Still, if this chapter has been critical of how region-free media have at times been incorporated into masculinized forms of media practice, I want to end by emphasizing how regional lockout circumvention negotiates and rejects the wills of dominant media-industrial power. There is a distinction between the ways region-free DVD cultures can be presented in terms that would presume a Western, masculine user and the actual, everyday experiences of lockout circumvention, which circulate among more diverse groups of media users. The dominant gendered representations of media and technology use do not always align with who actually uses media and how they use it (indeed, this is part of what can make these discourses so damaging to broader participation in media culture). In other words, I want to avoid reifying the trope of the young, white, Western, male, tech-head cinephile as the only figure that engages in region-free media. For one, the first half of this chapter cataloged region-free media use by communities who do not represent dominant global powers. However, there are other examples that more clearly contradict the masculine tenor of much of what I have described in this section. For instance, in a study of Japanese women viewing the Korean serial drama Winter Sonata, Yoshitaka Mōri points out that most of them “use media technology adeptly to gather information.” Such media technologies include online streaming services, language translators, and region-free DVD players.83 Lawrence Eng points out that otaku culture—long marked by regional circumvention practices—contains many women who buck the media industries’ preferred demographics.84 Christine Becker has also remarked that unauthorized access to the BBC iPlayer, discussed in chapter 3, is a common practice among fans of Sherlock, a predominantly female group of viewers.85 One could add non-UK-based fans of British soaps like EastEnders to the mix, and on and on. Just because many of the viewing subcultures involved in circumvention have centered the experiences and wishes of men does not mean that the actual practices of circumvention are not more inclusive.
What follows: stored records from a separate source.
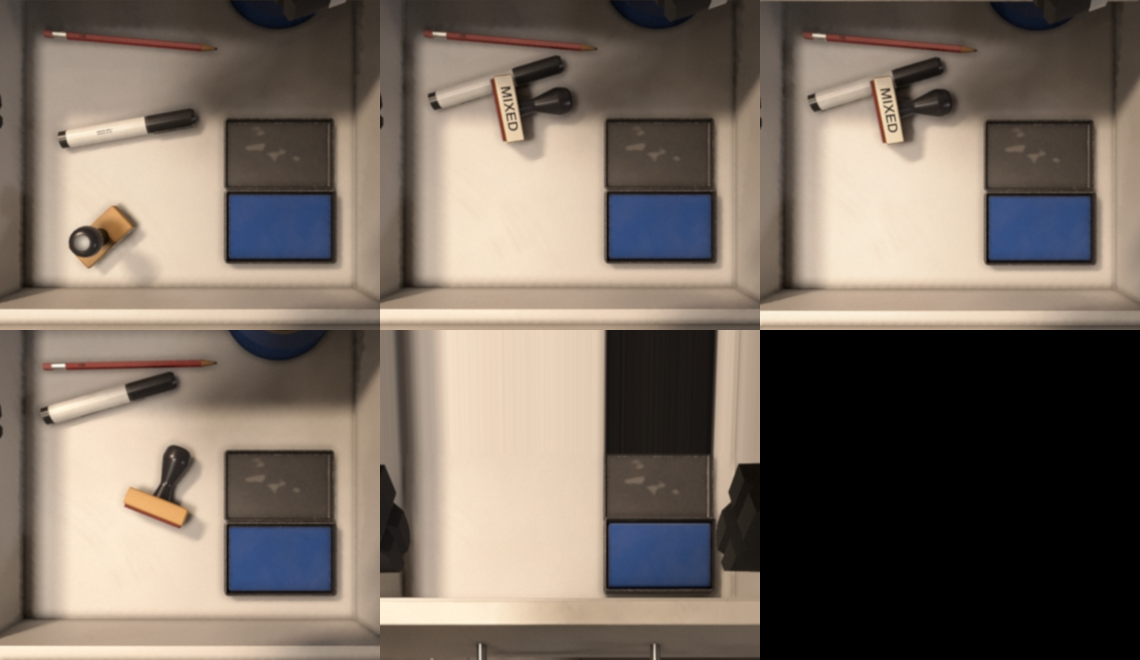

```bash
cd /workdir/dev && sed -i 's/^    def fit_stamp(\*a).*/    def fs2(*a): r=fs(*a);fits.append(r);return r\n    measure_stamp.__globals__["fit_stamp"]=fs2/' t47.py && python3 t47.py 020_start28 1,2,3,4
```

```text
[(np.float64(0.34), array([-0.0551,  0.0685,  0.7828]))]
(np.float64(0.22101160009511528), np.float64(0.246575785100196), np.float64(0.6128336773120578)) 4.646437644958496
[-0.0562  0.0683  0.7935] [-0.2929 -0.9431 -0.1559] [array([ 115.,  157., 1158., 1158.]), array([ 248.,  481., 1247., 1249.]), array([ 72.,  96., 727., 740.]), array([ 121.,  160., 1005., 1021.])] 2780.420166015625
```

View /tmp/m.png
Long-deferred hopes for regional lockout’s disappearance likewise emanate from diverse groups of people. As the conclusion for Locked Out shows, calls for the end of geoblocking arise from a variety of global sites, even if they ultimately represent dreams of a truly borderless internet that likely will not—and cannot—exist. Regional lockout animates a desire in users for a more open media environment, a desire often echoed—cynically or not—by tech companies promoting their own visions of an open worldwide marketplace. Thus, discussions about the end of geoblocking represent a complex blend of desires for pop-cosmopolitan consumption, free-trade global capitalism, and tech-libertarian digital freedom. Where these negotiations can become particularly progressive is through the promotion of media practices and literacies that value engagement with media from other parts of the world. Thus, the book ends with a brief exploration of the “end of geoblocking” discourse as well as how media research and education might take up region-free media in order to promote a broader diversity of global media.